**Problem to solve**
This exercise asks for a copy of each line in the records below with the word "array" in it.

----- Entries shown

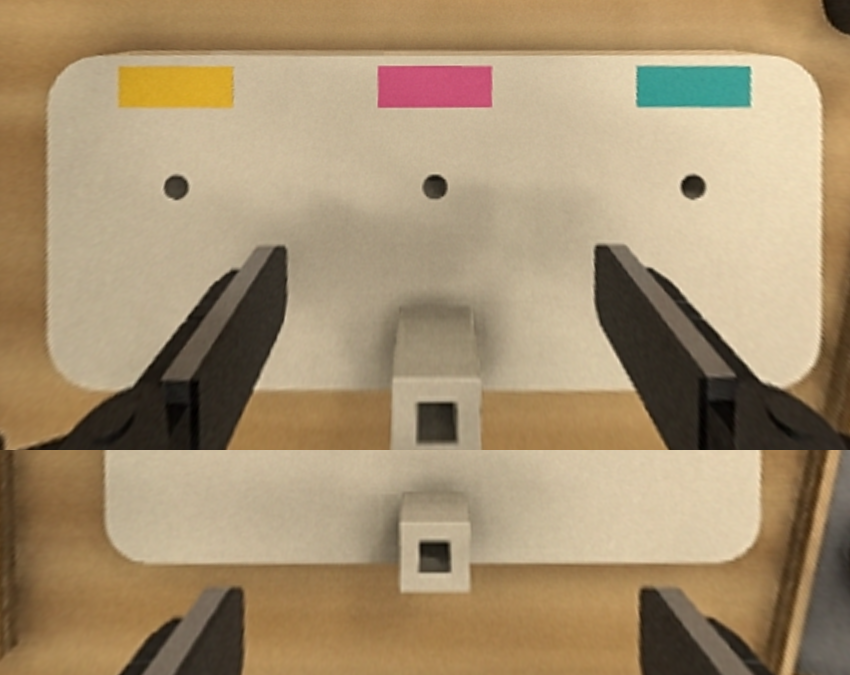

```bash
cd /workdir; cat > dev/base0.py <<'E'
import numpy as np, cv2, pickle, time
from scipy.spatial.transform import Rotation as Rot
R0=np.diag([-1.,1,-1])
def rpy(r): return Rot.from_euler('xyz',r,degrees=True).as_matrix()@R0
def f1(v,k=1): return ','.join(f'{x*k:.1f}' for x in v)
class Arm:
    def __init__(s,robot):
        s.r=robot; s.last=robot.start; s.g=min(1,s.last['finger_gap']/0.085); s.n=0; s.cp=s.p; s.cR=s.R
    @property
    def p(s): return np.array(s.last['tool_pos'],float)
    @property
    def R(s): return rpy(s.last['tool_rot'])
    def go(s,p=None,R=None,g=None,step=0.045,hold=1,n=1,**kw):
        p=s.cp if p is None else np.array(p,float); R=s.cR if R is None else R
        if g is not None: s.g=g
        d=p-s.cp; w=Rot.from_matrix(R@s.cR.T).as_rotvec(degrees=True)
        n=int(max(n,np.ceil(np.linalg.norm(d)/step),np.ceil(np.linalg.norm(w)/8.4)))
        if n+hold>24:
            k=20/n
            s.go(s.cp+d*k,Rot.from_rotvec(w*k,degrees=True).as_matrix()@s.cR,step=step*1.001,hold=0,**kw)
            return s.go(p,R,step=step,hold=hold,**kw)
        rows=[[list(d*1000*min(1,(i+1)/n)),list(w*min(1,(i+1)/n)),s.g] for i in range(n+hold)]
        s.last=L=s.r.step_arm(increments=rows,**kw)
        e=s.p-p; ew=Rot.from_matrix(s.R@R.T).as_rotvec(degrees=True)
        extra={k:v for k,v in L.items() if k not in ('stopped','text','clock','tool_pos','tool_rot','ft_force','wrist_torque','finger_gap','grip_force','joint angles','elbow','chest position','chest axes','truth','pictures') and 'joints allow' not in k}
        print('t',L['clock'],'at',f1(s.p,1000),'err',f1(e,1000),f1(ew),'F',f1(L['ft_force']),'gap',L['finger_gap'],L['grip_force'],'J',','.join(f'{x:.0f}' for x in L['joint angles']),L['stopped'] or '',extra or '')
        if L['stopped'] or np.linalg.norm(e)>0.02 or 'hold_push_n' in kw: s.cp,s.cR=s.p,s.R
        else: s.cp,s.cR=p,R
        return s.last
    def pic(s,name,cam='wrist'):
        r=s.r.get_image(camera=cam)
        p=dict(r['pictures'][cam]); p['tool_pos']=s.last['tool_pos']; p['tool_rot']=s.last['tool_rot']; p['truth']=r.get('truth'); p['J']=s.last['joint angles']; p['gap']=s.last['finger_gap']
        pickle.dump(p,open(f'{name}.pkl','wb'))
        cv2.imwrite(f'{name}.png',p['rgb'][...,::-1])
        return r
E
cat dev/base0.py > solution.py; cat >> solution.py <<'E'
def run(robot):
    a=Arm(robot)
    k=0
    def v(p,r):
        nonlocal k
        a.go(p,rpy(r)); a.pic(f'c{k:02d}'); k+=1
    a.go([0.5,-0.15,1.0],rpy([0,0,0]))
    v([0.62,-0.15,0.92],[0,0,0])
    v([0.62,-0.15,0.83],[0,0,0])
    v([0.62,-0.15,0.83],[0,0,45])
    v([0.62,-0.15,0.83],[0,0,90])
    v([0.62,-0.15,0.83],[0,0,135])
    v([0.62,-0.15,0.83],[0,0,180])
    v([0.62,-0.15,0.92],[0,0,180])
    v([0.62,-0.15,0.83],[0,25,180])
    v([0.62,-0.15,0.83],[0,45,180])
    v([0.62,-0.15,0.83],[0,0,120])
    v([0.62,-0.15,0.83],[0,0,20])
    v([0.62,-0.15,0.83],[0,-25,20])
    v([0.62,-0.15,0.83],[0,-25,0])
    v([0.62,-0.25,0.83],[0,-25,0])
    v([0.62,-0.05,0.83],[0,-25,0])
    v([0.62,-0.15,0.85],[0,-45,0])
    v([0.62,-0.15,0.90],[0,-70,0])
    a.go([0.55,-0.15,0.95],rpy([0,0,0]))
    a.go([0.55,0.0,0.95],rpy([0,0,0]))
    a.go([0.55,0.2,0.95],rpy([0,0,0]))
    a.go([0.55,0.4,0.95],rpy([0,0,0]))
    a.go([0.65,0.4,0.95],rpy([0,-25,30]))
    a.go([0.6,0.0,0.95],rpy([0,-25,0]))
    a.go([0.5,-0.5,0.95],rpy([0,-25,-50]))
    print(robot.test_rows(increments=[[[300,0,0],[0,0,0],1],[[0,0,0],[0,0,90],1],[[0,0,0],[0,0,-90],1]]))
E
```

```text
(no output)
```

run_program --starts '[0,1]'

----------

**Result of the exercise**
    def p(s): return np.array(s.last['tool_pos'],float)
        p=s.cp if p is None else np.array(p,float); R=s.cR if R is None else R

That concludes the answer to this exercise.